Nicolas Behr - Foto: José Rosa
“minha poesia é a arte de se tornar desnecessária”
“minha poesia nada significa para quem tem fome”
“minha poesia é. do verbo esquecer”
“minha poesia bem que poderia ser uma rapadura”
“minha poesia é um barracão de sonhos,
armazém de esperanças, depósito de ilusões”
“minha poesia é aquele momento em que você
sente uma brisa gostosa no rosto e diz ah!”
“minha poesia é uma velha senhora chamada
cora coralina que às vezes me visita
na forma de cheiro de terra molhada”
“minha poesia não é represa nem lago. é canal”

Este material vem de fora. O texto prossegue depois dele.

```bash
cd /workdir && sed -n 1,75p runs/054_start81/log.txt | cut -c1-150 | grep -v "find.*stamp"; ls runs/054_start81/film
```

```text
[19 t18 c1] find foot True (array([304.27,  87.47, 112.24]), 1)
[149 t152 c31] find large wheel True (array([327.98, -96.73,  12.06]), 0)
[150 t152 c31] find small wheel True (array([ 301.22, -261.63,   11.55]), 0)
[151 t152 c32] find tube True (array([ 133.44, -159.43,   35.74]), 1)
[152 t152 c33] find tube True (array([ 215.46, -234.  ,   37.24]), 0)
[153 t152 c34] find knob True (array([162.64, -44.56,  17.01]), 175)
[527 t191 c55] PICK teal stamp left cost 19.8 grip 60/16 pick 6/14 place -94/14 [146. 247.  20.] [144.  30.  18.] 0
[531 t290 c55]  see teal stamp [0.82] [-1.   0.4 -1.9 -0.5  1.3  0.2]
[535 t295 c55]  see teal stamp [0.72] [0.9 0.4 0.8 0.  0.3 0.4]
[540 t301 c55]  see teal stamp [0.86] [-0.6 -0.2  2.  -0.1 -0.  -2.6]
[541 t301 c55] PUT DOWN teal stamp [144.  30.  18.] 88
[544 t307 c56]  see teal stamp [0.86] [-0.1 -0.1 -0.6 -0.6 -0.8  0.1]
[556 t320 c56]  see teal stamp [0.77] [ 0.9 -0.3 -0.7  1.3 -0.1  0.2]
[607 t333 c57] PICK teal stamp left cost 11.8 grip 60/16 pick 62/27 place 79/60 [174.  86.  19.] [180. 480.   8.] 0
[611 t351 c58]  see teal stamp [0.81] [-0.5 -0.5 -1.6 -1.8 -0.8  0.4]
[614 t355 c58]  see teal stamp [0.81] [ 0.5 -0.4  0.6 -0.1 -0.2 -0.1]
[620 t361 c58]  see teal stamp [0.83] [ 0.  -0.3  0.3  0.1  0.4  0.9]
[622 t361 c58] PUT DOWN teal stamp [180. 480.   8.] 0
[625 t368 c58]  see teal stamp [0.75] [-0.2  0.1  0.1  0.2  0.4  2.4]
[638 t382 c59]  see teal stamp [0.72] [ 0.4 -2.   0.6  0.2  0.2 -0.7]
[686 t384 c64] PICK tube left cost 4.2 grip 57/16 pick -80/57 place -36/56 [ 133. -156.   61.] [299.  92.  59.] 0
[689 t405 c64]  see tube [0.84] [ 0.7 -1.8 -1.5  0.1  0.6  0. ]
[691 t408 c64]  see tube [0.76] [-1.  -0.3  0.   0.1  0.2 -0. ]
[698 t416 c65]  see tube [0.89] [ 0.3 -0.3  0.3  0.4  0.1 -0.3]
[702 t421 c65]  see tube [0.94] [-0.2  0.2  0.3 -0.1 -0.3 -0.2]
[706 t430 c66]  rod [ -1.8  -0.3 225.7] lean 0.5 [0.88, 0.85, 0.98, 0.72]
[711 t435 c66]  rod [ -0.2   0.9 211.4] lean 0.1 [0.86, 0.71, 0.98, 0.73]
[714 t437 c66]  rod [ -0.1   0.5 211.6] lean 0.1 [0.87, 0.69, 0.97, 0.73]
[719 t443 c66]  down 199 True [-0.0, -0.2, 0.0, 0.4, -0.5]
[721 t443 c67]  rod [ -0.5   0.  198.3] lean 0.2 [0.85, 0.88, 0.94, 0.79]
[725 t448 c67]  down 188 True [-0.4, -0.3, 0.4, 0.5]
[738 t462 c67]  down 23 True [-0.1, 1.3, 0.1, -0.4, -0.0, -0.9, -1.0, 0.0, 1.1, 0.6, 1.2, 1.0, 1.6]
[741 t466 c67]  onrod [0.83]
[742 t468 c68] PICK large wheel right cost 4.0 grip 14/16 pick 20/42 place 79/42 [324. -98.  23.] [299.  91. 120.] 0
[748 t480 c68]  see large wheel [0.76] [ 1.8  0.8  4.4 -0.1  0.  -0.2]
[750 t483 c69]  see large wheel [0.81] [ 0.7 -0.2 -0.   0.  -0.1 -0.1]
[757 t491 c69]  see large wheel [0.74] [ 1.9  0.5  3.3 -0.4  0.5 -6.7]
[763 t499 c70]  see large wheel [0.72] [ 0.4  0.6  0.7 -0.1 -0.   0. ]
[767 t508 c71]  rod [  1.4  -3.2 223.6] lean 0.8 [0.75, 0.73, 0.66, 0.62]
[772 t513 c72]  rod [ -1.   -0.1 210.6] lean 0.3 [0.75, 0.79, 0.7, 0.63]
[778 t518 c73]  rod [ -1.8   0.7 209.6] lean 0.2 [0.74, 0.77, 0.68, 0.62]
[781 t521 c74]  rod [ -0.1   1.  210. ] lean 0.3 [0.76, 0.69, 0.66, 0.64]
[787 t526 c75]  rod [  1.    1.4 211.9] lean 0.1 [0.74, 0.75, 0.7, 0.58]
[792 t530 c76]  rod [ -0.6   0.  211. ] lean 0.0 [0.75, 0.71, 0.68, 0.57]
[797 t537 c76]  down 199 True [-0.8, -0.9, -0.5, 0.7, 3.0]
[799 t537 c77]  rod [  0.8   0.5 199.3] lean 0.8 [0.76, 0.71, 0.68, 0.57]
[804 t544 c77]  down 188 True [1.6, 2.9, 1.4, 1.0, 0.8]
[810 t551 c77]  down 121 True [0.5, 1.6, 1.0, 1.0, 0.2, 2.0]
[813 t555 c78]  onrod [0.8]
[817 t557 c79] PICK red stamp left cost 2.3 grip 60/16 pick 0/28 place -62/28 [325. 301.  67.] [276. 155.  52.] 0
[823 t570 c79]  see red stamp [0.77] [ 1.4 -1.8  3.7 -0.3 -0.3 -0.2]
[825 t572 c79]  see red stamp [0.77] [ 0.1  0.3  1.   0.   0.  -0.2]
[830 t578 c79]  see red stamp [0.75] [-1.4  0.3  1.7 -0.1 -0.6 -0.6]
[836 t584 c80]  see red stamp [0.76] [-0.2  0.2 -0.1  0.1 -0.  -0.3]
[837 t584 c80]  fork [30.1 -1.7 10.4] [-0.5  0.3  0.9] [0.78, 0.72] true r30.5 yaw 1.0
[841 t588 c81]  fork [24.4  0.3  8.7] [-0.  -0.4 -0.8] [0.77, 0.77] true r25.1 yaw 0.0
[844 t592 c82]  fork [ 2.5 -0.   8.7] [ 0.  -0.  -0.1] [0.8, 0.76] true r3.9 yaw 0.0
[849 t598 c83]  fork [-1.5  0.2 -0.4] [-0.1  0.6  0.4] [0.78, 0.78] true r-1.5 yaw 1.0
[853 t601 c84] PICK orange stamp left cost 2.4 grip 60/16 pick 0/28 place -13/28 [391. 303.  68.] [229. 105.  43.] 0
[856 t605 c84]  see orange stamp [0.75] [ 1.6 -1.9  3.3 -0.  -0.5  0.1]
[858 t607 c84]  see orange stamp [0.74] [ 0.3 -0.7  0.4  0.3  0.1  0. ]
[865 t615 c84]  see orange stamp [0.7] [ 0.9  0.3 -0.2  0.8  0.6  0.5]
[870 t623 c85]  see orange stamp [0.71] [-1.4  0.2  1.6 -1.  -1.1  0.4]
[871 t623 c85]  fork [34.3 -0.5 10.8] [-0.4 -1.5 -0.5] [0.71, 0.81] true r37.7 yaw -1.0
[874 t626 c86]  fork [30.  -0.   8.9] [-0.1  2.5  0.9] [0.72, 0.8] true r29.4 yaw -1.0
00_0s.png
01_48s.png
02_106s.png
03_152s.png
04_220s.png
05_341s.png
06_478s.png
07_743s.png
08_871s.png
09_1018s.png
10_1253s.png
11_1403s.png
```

“minha poesia é ácido no lugar do colírio”
“minha poesia em negrito aparece muito mais”
“minha poesia comeu o pão que o diabo amassou
mas antes o poeta o desamassou e passou manteiga”
“minha poesia é o bilhete deixado pelo
marinheiro russo no submarino que explodiu”
“minha poesia segue os pingos de sangue
que vão do banheiro até ao quarto de hóspedes”
“minha poesia é uma doença sem cura que não mata”
“minha poesia pega na vida sem luvas”
“minha poesia. clara como uma página em branco”
“minha poesia tem um defeito grave:
não pode ver um elogio que sai correndo atrás”
“minha poesia já teve de mim o pedaço
que queria. agora ela quer um pedaço seu”
“minha poesia tentou levantar a questão mas como
ela era muito pesada resolveu deixá-la no chão”
“minha poesia sangra – o crítico vem logo
aplicar o torniquete”
“minhapoesiaeminhavidasãoinseparáveis”
“minha poesia, até certo ponto, é vírgula”
“minha poesia morre. o poeta é valorizado”
Nicolas Behr - Foto: Truman Macedo
“minha poesia olhou para os dois lados da questão
mas mesmo assim foi atropelada”
“minha poesia só vai dormir
quando tiver a garantia do sonho”
“minha poesia tem razão.
nada pior que poesia com razão”
“minha poesia é elogio fúnebre, homenagem
póstuma, filho bastardo, reconhecimento tardio”
“minha poesia te abraça forte
mas é só demonstração de força”
“minha poesia quando chegou no fundo do poço
viu o corte no pescoço”
“minha poesia olha o ipê em diamantino e se
emociona tanto que chega a chorar lágrimas roxas”
“minha poesia se inicia aqui, passa por lá
e desemboca mais ali na frente e aí afunda no mar”
“minha poesia é uma boia de aço”
“minha poesia acha que a poesia deve incomodar,
questionar. o poeta não acha nada, é um bocó”
“minha poesia empalhada mas viva”
“minha poesia discute mas não passa pelos dentes”
“minha poesia é uma ilha cercada pela insanidade”
“minha poesia é o fio-terra que salva o poeta
do curto-circuito”
“minha poesia é fácil!
ah, como é difícil a poesia fácil!”
“minha poesia em qualquer outro país do mundo
já teria feito a revolução”
“minha poesia desenterra arqueólogos futuristas”
“minha poesia vai dar a volta por cima,
por baixo, pelos lados e cair nos teus braços”
“minha poesia te ama. o poeta não”
“minha poesia já te cumprimentou na rua hoje?”
“minha poesia não te comove e se desespera”
“minhapoesia@minhapoesia.com.br”
Versos presentes no livro-poema Umbigo (LGE Editora, 2005), de Nicolas Behr, páginas 62 a 71.